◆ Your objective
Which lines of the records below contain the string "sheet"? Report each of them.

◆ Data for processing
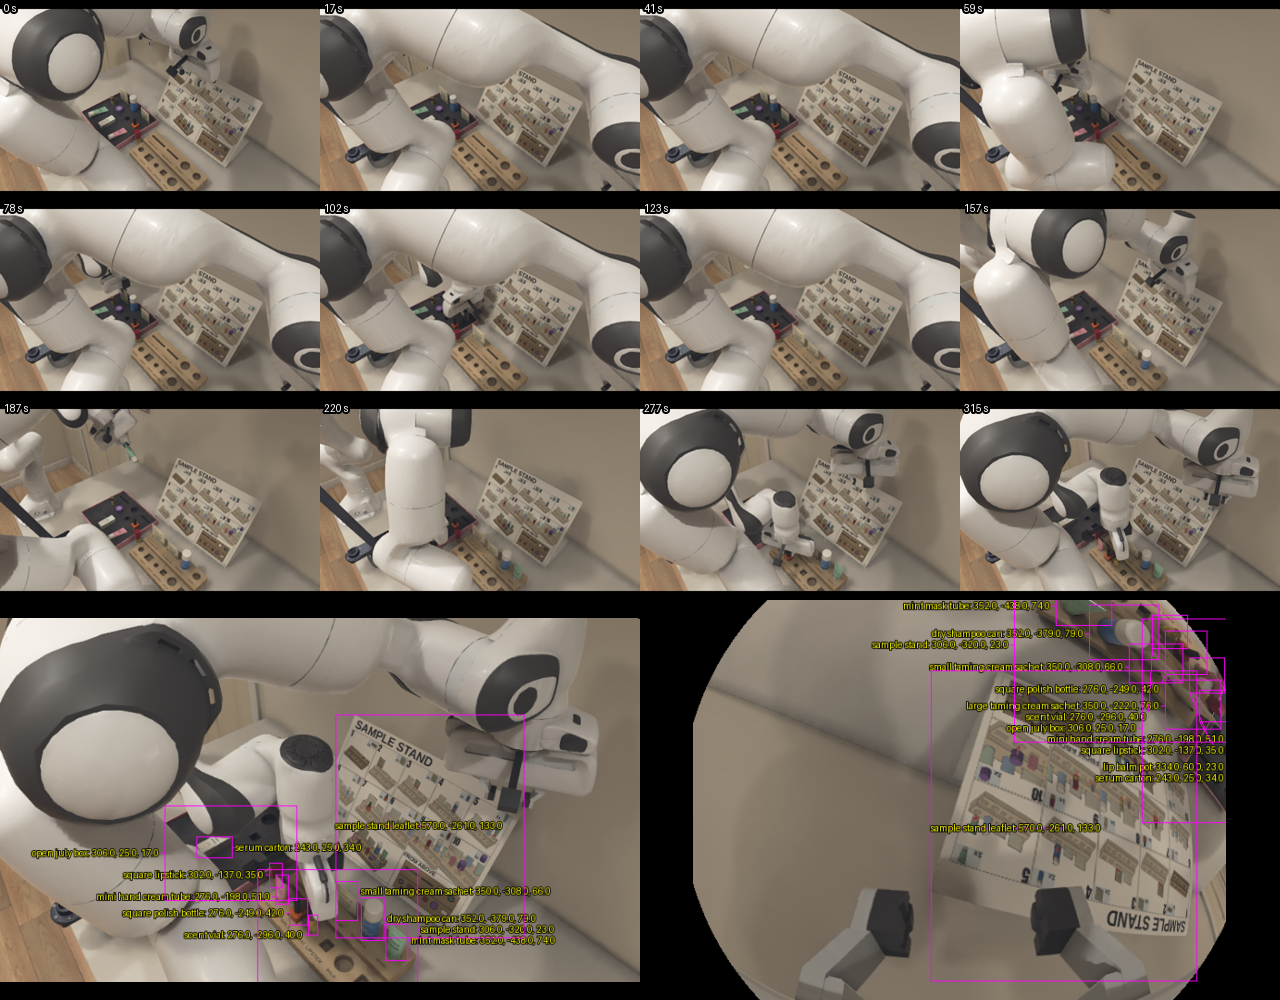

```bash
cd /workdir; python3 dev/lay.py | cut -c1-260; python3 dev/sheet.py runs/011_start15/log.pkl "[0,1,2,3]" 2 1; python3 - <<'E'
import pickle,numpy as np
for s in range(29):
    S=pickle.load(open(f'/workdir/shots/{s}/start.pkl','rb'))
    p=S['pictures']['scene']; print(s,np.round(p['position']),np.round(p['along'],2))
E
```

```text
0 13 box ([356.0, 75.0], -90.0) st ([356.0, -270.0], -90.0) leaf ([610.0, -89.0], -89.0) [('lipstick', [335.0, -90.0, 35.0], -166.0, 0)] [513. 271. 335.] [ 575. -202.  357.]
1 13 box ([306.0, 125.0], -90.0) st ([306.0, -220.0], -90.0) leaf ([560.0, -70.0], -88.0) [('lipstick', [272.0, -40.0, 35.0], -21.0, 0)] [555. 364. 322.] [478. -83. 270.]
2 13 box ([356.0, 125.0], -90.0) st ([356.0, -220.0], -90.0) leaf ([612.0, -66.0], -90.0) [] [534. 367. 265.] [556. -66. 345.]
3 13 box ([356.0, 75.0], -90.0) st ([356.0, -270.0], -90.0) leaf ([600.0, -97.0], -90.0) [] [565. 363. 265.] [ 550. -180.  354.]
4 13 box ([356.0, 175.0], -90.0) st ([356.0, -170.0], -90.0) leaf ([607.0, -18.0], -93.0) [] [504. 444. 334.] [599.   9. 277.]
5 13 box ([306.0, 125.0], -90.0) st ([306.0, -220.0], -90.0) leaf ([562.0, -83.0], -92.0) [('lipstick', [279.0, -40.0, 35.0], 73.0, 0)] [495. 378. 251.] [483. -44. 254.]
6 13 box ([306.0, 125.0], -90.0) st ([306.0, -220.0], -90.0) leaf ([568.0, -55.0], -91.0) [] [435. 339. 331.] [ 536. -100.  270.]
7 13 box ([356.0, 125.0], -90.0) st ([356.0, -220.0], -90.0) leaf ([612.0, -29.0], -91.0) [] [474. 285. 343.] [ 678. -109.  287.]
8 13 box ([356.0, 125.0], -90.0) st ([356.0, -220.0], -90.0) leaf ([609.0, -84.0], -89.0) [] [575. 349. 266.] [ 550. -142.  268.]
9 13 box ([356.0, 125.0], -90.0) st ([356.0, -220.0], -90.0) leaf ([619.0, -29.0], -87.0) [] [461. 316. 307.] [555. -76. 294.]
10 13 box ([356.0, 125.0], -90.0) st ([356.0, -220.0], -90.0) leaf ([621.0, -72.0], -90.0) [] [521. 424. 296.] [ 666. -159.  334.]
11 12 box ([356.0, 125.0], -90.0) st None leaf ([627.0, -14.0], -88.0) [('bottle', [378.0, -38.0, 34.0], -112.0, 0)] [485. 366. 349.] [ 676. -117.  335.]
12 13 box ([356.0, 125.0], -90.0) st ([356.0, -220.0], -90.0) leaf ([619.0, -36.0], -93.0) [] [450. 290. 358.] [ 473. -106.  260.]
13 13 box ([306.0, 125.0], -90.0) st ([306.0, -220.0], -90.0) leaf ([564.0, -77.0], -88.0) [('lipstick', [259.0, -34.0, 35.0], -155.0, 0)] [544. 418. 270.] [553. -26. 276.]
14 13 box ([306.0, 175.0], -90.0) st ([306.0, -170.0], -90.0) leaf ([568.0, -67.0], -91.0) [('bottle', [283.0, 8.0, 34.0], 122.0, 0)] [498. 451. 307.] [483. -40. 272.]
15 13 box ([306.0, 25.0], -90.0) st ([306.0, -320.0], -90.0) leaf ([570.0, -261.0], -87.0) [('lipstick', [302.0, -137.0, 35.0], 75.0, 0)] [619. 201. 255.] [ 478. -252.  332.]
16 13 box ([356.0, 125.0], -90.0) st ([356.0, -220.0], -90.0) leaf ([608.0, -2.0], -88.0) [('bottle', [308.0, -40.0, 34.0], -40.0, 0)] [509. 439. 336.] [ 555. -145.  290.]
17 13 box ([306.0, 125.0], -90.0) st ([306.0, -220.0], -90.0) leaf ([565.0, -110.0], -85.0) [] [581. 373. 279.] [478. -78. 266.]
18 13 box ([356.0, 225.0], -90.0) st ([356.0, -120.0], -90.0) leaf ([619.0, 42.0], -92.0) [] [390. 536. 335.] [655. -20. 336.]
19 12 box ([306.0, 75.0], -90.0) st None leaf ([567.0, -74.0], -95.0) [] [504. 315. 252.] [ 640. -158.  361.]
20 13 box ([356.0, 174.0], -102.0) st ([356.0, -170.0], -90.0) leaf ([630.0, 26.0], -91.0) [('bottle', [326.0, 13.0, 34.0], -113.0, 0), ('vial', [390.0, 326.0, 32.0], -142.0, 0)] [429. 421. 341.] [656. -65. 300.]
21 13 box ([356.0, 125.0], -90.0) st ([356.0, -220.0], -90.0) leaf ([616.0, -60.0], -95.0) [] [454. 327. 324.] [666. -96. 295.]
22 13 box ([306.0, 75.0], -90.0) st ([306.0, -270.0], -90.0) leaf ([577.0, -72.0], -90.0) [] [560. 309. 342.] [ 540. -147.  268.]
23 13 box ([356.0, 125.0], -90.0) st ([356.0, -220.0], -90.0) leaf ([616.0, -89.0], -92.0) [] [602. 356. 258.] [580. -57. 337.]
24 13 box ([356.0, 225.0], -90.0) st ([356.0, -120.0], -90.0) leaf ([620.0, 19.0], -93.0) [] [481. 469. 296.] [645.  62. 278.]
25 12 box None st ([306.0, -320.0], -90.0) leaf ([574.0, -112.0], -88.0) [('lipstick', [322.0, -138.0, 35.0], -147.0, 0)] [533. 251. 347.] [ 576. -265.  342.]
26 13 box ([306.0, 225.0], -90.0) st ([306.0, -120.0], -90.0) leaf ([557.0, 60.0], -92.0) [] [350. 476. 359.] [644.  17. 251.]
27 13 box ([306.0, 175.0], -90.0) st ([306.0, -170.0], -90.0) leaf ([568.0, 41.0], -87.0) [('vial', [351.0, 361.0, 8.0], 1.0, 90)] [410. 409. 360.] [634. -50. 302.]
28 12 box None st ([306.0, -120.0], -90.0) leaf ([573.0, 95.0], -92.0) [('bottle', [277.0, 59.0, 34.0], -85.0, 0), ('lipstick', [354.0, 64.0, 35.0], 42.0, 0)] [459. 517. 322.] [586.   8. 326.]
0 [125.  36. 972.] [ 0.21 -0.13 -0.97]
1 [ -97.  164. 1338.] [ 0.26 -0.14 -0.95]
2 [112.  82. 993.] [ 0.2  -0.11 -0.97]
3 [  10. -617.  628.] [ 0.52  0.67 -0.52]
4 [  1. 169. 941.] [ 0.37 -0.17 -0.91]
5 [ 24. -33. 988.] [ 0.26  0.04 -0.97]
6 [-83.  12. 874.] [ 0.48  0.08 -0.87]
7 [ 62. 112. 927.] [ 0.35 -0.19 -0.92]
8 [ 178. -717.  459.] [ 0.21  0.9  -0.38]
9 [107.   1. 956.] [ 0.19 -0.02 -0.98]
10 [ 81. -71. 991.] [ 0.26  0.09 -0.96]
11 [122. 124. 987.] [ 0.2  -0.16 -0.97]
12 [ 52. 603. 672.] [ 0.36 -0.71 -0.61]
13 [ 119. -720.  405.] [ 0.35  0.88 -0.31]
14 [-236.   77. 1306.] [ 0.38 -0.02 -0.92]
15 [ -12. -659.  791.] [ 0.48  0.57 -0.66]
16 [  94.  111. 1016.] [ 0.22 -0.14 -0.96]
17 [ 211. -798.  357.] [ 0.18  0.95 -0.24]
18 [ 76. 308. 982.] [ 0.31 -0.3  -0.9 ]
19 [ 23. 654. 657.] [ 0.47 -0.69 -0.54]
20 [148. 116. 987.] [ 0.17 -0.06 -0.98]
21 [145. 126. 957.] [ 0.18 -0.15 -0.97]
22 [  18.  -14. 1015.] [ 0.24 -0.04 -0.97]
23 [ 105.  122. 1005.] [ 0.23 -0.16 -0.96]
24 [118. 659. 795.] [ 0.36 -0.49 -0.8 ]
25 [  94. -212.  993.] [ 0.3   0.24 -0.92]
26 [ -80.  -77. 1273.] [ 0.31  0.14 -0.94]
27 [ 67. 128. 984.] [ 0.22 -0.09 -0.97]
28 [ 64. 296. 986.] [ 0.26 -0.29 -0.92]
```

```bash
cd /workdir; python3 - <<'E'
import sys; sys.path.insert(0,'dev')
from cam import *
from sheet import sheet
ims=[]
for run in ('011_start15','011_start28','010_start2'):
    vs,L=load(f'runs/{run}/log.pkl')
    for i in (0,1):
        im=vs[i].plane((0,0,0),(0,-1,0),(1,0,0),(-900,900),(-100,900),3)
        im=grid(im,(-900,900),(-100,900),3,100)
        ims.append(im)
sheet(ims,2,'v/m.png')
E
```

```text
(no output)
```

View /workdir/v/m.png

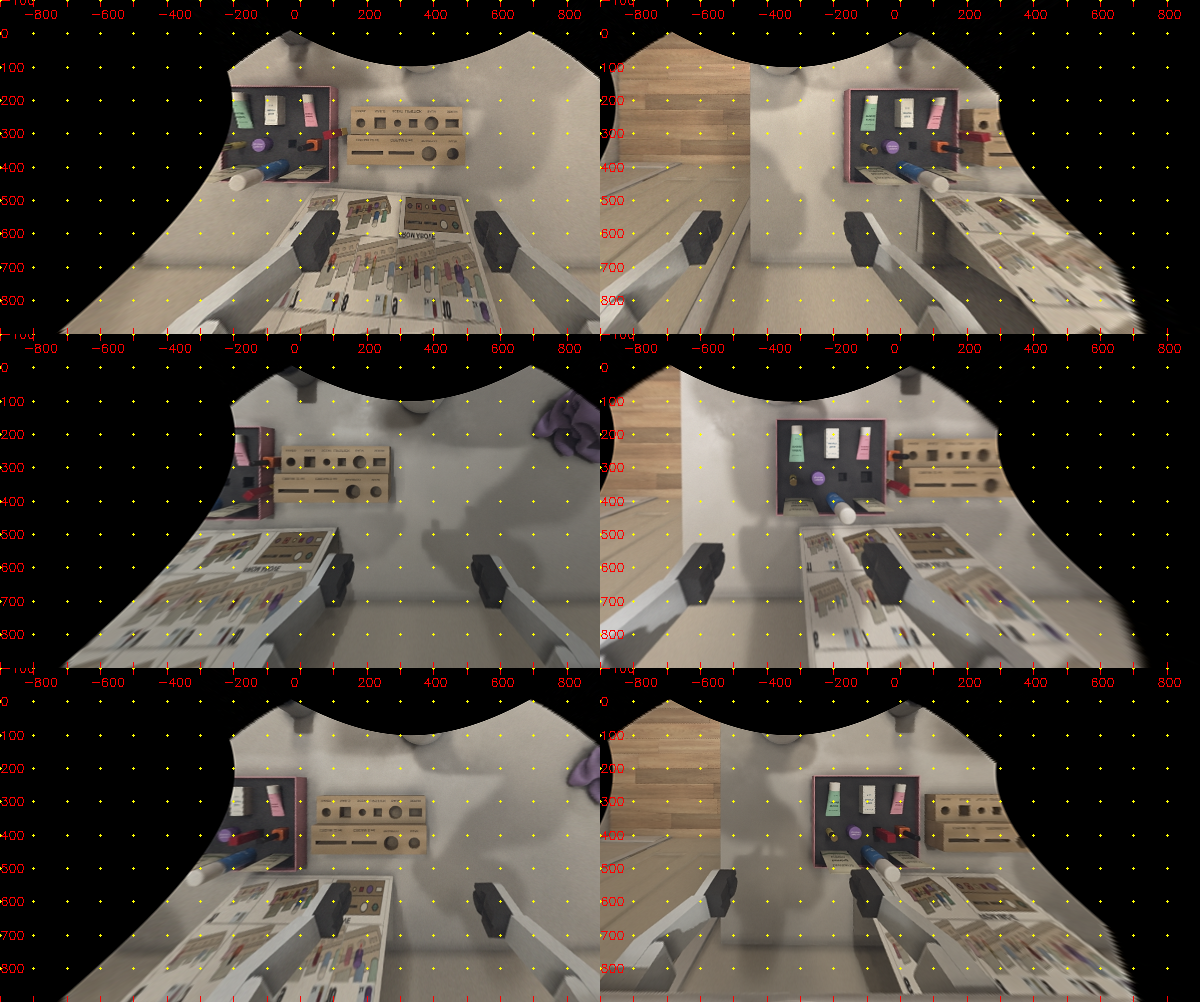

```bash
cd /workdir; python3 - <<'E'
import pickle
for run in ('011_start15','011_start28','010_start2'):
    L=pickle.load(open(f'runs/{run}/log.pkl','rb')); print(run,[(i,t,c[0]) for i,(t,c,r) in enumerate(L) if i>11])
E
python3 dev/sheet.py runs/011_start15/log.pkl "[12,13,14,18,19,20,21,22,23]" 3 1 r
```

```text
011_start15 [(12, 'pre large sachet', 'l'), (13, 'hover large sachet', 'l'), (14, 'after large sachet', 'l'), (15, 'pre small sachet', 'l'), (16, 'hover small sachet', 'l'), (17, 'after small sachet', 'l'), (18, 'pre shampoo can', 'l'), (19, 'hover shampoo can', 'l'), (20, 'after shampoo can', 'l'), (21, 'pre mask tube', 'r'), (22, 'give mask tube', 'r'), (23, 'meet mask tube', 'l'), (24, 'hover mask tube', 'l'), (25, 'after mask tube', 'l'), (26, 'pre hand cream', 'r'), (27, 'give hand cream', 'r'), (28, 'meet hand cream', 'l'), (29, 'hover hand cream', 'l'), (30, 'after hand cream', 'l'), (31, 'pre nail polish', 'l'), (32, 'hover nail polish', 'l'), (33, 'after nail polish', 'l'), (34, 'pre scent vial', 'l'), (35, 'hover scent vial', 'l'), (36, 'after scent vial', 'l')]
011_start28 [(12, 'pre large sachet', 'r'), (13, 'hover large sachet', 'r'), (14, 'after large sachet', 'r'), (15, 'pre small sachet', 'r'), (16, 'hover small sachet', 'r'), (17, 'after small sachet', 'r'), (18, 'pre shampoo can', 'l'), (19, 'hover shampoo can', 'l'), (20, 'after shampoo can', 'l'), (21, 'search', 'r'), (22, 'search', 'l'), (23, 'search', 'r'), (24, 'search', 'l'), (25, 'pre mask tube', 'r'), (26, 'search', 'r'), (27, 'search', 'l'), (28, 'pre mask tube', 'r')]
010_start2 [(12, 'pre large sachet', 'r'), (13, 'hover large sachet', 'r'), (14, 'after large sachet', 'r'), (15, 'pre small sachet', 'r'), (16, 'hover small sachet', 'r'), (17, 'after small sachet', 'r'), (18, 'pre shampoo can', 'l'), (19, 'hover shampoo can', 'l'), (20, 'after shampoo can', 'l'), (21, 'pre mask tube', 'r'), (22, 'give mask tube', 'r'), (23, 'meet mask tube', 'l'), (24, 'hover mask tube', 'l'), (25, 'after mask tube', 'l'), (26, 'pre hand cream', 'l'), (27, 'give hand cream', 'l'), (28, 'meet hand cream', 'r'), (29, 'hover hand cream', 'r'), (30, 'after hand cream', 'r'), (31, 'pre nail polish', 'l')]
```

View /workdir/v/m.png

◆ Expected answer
cd /workdir; python3 dev/lay.py | cut -c1-260; python3 dev/sheet.py runs/011_start15/log.pkl "[0,1,2,3]" 2 1; python3 - <<'E'
from sheet import sheet
sheet(ims,2,'v/m.png')
python3 dev/sheet.py runs/011_start15/log.pkl "[12,13,14,18,19,20,21,22,23]" 3 1 r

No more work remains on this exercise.